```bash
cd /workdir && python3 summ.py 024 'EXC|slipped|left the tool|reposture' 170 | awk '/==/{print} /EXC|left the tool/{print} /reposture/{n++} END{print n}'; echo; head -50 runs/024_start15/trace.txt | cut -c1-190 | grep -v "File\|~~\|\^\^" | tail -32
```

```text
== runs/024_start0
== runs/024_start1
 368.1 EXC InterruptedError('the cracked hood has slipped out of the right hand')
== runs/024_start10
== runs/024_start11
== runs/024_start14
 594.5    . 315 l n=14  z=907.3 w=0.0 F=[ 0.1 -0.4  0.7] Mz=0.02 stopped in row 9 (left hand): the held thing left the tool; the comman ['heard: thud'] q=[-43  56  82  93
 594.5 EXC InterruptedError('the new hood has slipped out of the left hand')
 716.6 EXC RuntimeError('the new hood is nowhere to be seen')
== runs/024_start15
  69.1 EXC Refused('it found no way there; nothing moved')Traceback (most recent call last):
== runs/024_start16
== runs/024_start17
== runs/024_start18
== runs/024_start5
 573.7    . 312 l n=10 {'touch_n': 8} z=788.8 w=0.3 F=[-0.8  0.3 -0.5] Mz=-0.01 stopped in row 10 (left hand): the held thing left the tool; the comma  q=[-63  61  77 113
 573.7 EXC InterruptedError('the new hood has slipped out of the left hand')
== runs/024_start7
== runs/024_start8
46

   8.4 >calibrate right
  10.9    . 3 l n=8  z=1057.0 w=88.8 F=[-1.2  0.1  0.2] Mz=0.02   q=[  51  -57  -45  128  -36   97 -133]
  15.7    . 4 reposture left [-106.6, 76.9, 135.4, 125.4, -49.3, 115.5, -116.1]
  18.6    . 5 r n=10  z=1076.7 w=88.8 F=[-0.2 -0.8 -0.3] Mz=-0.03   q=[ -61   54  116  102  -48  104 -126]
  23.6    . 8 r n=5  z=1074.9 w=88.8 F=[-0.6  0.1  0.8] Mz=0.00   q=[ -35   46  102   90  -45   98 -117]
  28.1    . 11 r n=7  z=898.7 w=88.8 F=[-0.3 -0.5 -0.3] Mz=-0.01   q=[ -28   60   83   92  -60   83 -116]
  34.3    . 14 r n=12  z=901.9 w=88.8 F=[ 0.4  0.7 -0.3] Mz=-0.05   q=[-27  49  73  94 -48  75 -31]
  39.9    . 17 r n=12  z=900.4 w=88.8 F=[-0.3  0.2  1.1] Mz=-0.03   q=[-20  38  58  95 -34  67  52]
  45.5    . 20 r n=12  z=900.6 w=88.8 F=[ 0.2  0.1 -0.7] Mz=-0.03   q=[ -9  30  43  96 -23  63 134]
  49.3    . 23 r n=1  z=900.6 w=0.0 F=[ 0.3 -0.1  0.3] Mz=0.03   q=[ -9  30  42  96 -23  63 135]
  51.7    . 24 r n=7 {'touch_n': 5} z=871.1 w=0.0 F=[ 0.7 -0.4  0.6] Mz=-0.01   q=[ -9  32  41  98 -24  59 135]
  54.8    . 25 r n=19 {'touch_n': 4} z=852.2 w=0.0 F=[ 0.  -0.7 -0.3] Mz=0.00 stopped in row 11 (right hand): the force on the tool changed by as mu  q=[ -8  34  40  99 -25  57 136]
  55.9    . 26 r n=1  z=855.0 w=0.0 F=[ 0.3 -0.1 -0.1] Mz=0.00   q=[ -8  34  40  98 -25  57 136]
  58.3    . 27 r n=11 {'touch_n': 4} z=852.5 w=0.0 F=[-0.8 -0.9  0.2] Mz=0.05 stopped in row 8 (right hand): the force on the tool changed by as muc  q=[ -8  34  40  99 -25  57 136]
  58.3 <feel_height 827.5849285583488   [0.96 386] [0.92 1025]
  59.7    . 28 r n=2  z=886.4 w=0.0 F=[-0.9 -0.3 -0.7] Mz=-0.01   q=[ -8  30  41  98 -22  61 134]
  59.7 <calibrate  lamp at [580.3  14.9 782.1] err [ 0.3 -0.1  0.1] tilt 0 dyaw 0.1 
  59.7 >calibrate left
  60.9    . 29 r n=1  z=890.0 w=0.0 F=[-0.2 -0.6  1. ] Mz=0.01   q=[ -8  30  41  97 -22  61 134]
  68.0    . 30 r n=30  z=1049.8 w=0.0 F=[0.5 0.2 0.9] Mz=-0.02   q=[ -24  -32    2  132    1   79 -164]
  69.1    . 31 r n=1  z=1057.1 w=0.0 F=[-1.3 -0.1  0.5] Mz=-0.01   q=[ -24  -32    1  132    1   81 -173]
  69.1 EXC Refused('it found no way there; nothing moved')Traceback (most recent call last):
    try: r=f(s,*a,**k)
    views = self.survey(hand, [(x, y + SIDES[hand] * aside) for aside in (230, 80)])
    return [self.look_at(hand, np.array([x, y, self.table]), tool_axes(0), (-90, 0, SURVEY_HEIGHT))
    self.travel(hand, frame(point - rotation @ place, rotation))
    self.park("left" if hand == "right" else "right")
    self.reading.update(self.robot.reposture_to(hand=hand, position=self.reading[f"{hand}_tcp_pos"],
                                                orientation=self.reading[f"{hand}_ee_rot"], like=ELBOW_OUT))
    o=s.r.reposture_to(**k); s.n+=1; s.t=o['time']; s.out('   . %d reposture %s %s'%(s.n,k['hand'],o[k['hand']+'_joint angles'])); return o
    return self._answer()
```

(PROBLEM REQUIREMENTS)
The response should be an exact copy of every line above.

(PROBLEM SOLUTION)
```bash
cd /workdir && python3 summ.py 024 'EXC|slipped|left the tool|reposture' 170 | awk '/==/{print} /EXC|left the tool/{print} /reposture/{n++} END{print n}'; echo; head -50 runs/024_start15/trace.txt | cut -c1-190 | grep -v "File\|~~\|\^\^" | tail -32
```

```text
== runs/024_start0
== runs/024_start1
 368.1 EXC InterruptedError('the cracked hood has slipped out of the right hand')
== runs/024_start10
== runs/024_start11
== runs/024_start14
 594.5    . 315 l n=14  z=907.3 w=0.0 F=[ 0.1 -0.4  0.7] Mz=0.02 stopped in row 9 (left hand): the held thing left the tool; the comman ['heard: thud'] q=[-43  56  82  93
 594.5 EXC InterruptedError('the new hood has slipped out of the left hand')
 716.6 EXC RuntimeError('the new hood is nowhere to be seen')
== runs/024_start15
  69.1 EXC Refused('it found no way there; nothing moved')Traceback (most recent call last):
== runs/024_start16
== runs/024_start17
== runs/024_start18
== runs/024_start5
 573.7    . 312 l n=10 {'touch_n': 8} z=788.8 w=0.3 F=[-0.8  0.3 -0.5] Mz=-0.01 stopped in row 10 (left hand): the held thing left the tool; the comma  q=[-63  61  77 113
 573.7 EXC InterruptedError('the new hood has slipped out of the left hand')
== runs/024_start7
== runs/024_start8
46

   8.4 >calibrate right
  10.9    . 3 l n=8  z=1057.0 w=88.8 F=[-1.2  0.1  0.2] Mz=0.02   q=[  51  -57  -45  128  -36   97 -133]
  15.7    . 4 reposture left [-106.6, 76.9, 135.4, 125.4, -49.3, 115.5, -116.1]
  18.6    . 5 r n=10  z=1076.7 w=88.8 F=[-0.2 -0.8 -0.3] Mz=-0.03   q=[ -61   54  116  102  -48  104 -126]
  23.6    . 8 r n=5  z=1074.9 w=88.8 F=[-0.6  0.1  0.8] Mz=0.00   q=[ -35   46  102   90  -45   98 -117]
  28.1    . 11 r n=7  z=898.7 w=88.8 F=[-0.3 -0.5 -0.3] Mz=-0.01   q=[ -28   60   83   92  -60   83 -116]
  34.3    . 14 r n=12  z=901.9 w=88.8 F=[ 0.4  0.7 -0.3] Mz=-0.05   q=[-27  49  73  94 -48  75 -31]
  39.9    . 17 r n=12  z=900.4 w=88.8 F=[-0.3  0.2  1.1] Mz=-0.03   q=[-20  38  58  95 -34  67  52]
  45.5    . 20 r n=12  z=900.6 w=88.8 F=[ 0.2  0.1 -0.7] Mz=-0.03   q=[ -9  30  43  96 -23  63 134]
  49.3    . 23 r n=1  z=900.6 w=0.0 F=[ 0.3 -0.1  0.3] Mz=0.03   q=[ -9  30  42  96 -23  63 135]
  51.7    . 24 r n=7 {'touch_n': 5} z=871.1 w=0.0 F=[ 0.7 -0.4  0.6] Mz=-0.01   q=[ -9  32  41  98 -24  59 135]
  54.8    . 25 r n=19 {'touch_n': 4} z=852.2 w=0.0 F=[ 0.  -0.7 -0.3] Mz=0.00 stopped in row 11 (right hand): the force on the tool changed by as mu  q=[ -8  34  40  99 -25  57 136]
  55.9    . 26 r n=1  z=855.0 w=0.0 F=[ 0.3 -0.1 -0.1] Mz=0.00   q=[ -8  34  40  98 -25  57 136]
  58.3    . 27 r n=11 {'touch_n': 4} z=852.5 w=0.0 F=[-0.8 -0.9  0.2] Mz=0.05 stopped in row 8 (right hand): the force on the tool changed by as muc  q=[ -8  34  40  99 -25  57 136]
  58.3 <feel_height 827.5849285583488   [0.96 386] [0.92 1025]
  59.7    . 28 r n=2  z=886.4 w=0.0 F=[-0.9 -0.3 -0.7] Mz=-0.01   q=[ -8  30  41  98 -22  61 134]
  59.7 <calibrate  lamp at [580.3  14.9 782.1] err [ 0.3 -0.1  0.1] tilt 0 dyaw 0.1 
  59.7 >calibrate left
  60.9    . 29 r n=1  z=890.0 w=0.0 F=[-0.2 -0.6  1. ] Mz=0.01   q=[ -8  30  41  97 -22  61 134]
  68.0    . 30 r n=30  z=1049.8 w=0.0 F=[0.5 0.2 0.9] Mz=-0.02   q=[ -24  -32    2  132    1   79 -164]
  69.1    . 31 r n=1  z=1057.1 w=0.0 F=[-1.3 -0.1  0.5] Mz=-0.01   q=[ -24  -32    1  132    1   81 -173]
  69.1 EXC Refused('it found no way there; nothing moved')Traceback (most recent call last):
    try: r=f(s,*a,**k)
    views = self.survey(hand, [(x, y + SIDES[hand] * aside) for aside in (230, 80)])
    return [self.look_at(hand, np.array([x, y, self.table]), tool_axes(0), (-90, 0, SURVEY_HEIGHT))
    self.travel(hand, frame(point - rotation @ place, rotation))
    self.park("left" if hand == "right" else "right")
    self.reading.update(self.robot.reposture_to(hand=hand, position=self.reading[f"{hand}_tcp_pos"],
                                                orientation=self.reading[f"{hand}_ee_rot"], like=ELBOW_OUT))
    o=s.r.reposture_to(**k); s.n+=1; s.t=o['time']; s.out('   . %d reposture %s %s'%(s.n,k['hand'],o[k['hand']+'_joint angles'])); return o
    return self._answer()
```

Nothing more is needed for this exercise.